Ali called me up today and said the RISSE soccer team, which came to the Mansion last week to have lunch with the residents there, had a meeting on Monday and asked if they could return to the Mansion and make lunch for the residents during their school break on the first week of April.
I should not have been shocked, but I was.
This was such a generous and heartfelt decision on their part, I had no idea they were even thinking of such a thing. I don’t believe any teenagers from anywhere have ever wanted to feed the residents at the Mansion.
I had a feeling from the beginning that the refugee kids and the Mansion residents had something in common, and now, I know what it is: empathy, an understanding of loneliness, isolation and suffering. I’ve seen lots of people visit the Mansion once, but I have rarely seen anyone return, let alone to cook for them.
Both sides were touched by the visit, I knew that. But Ali said the refugee kids were deeply affected by it. I think that’s why I invited them to come. In their countries, they lived closely with older people, they were not isolated from them.
Many of them, he said, have lost their “grandpas and grandmas”, even mothers and fathers to murder, disease, starvation, natural disaster, or genocide.
Many of their older family members died in the refugee camps where they spent years waiting for approval to come to America. One of the soccer kids told me his grandma, who helped to raise him, is trapped in a refugee camp in Bangladesh and cannot get permission to enter the United States. She is sick, he said, and he does not expect to see her again.
He wants to help the Mansion residents in her honor, he thinks of her every day.
He said one of the woman at the Mansion, one of the older residents, reminded him of her.
Another told me he had great feeling for the residents, he felt badly for them. This is the thing about these boys that surprises me again and again. They show little emotion, and rarely speak much of their feelings, but every now and then, they reveal themselves. They are intensely sensitive beings. They have been through a lot, and their lives remain difficult and stressful.

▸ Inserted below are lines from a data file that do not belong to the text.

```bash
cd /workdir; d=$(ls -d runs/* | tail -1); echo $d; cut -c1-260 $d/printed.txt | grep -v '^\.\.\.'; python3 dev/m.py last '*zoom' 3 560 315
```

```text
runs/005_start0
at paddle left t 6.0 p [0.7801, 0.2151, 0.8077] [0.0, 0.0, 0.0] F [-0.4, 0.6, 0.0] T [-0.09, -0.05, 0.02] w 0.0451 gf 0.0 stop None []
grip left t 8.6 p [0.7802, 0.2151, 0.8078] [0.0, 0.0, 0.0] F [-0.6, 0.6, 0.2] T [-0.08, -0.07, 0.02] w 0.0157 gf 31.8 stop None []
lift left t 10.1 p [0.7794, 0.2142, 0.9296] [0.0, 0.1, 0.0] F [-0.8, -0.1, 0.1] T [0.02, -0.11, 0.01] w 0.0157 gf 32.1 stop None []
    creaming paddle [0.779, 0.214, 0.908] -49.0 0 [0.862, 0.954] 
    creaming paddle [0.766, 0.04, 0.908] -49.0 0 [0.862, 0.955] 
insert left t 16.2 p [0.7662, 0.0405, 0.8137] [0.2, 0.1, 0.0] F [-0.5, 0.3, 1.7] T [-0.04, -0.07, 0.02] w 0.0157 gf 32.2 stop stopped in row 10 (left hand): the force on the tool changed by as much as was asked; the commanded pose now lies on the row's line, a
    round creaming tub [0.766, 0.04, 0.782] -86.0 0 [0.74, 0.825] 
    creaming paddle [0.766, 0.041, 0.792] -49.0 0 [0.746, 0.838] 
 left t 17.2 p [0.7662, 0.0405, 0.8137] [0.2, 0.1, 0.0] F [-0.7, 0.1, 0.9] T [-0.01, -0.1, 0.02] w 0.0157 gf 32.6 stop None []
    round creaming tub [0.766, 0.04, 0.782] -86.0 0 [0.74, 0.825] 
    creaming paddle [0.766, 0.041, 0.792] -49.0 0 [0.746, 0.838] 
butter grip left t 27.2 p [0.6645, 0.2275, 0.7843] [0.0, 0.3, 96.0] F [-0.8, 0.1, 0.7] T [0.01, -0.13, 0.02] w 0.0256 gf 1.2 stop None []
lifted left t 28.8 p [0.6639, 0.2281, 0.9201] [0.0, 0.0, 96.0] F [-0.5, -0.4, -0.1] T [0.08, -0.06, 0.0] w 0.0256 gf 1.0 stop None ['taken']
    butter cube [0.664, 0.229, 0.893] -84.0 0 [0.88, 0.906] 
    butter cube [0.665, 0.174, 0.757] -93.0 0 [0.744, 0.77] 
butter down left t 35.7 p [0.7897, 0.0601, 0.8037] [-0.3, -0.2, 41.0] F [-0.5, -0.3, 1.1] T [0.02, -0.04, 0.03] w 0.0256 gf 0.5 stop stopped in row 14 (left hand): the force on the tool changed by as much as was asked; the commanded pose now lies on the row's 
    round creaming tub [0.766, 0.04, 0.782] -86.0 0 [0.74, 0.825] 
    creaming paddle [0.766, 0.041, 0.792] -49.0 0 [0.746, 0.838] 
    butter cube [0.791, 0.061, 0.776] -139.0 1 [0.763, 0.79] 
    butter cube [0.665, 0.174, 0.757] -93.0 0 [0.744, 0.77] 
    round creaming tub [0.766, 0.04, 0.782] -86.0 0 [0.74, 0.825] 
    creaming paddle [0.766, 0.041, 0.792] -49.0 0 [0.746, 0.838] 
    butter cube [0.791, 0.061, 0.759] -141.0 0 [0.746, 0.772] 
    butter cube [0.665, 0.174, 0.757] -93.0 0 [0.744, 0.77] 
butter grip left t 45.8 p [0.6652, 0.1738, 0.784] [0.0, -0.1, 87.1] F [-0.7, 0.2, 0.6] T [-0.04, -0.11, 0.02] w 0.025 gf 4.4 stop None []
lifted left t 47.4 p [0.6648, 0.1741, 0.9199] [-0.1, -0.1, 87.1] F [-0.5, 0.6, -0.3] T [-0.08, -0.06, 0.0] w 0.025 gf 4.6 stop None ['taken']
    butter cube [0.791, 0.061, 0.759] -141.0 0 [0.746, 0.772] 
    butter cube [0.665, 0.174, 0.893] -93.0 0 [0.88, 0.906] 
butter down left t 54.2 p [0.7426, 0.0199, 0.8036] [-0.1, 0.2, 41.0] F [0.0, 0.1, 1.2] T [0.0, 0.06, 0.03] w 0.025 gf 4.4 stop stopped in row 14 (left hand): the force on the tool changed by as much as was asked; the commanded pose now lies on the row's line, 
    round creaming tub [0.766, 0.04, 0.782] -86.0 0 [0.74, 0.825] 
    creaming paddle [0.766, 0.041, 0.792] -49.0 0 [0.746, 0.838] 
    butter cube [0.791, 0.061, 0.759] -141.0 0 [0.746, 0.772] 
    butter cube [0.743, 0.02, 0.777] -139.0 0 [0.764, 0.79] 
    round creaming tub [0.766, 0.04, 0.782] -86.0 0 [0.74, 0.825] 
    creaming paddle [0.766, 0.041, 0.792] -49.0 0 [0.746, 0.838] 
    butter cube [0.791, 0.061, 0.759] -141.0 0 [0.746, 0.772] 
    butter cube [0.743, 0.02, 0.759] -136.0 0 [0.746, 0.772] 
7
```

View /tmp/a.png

One of the boys told Ali he almost wept sitting at one of the lunch tables, he kept seeing his mother and grandmother, both slaughtered in the awful bloodletting in Myanmar, where he was born. His father was killed early in the conflict, he is being raised by an aunt in Albany.
She got out in time. His grandmother is missing. So it was true, after all, across this vast geographical and emotional plain, they saw into one another, and felt a kinship that was real. And was born of suffering and loss.
I asked Mansion Director Morgan Jones about the invitation, she said they would be thrilled to see the kids come back and help prepare lunch for the residents and tell their stories. State regulations prohibit non-staffers from cooking in the kitchen, but we decided tables could be set up in the hallway and the refugee children would help the staff prepare the meal, and the staff would cook it in the kitchen.
Then, the soccer players said, they would tell the residents their stories: where they came from, what happened to them and their families when they came to America, and what their life here is like. We are going to make an afternoon out of it, and hopefully, they can visit Bedlam Farm again.
So we will choose a day in April, during the school break. And these two shall meet again, and remind us once more of what can united us, not divide us.
This connection is powerful, for me, for the residents, for the children. Two groups of people on opposite ends of life sharing the common experience of losing much of their lives, and struggling to begin life anew. Of course the kids would want to see the residents again and make lunch for them.
They know them very well.
This is beautiful beyond belief, Jon. My heart fills up just reading about this connection between two *worlds*. You have started so much good……… it brings tears to my eyes. Thank you
Susan M
Thank you, I had little to do with it, but I share your feelings about it, Susan…the heart does fill.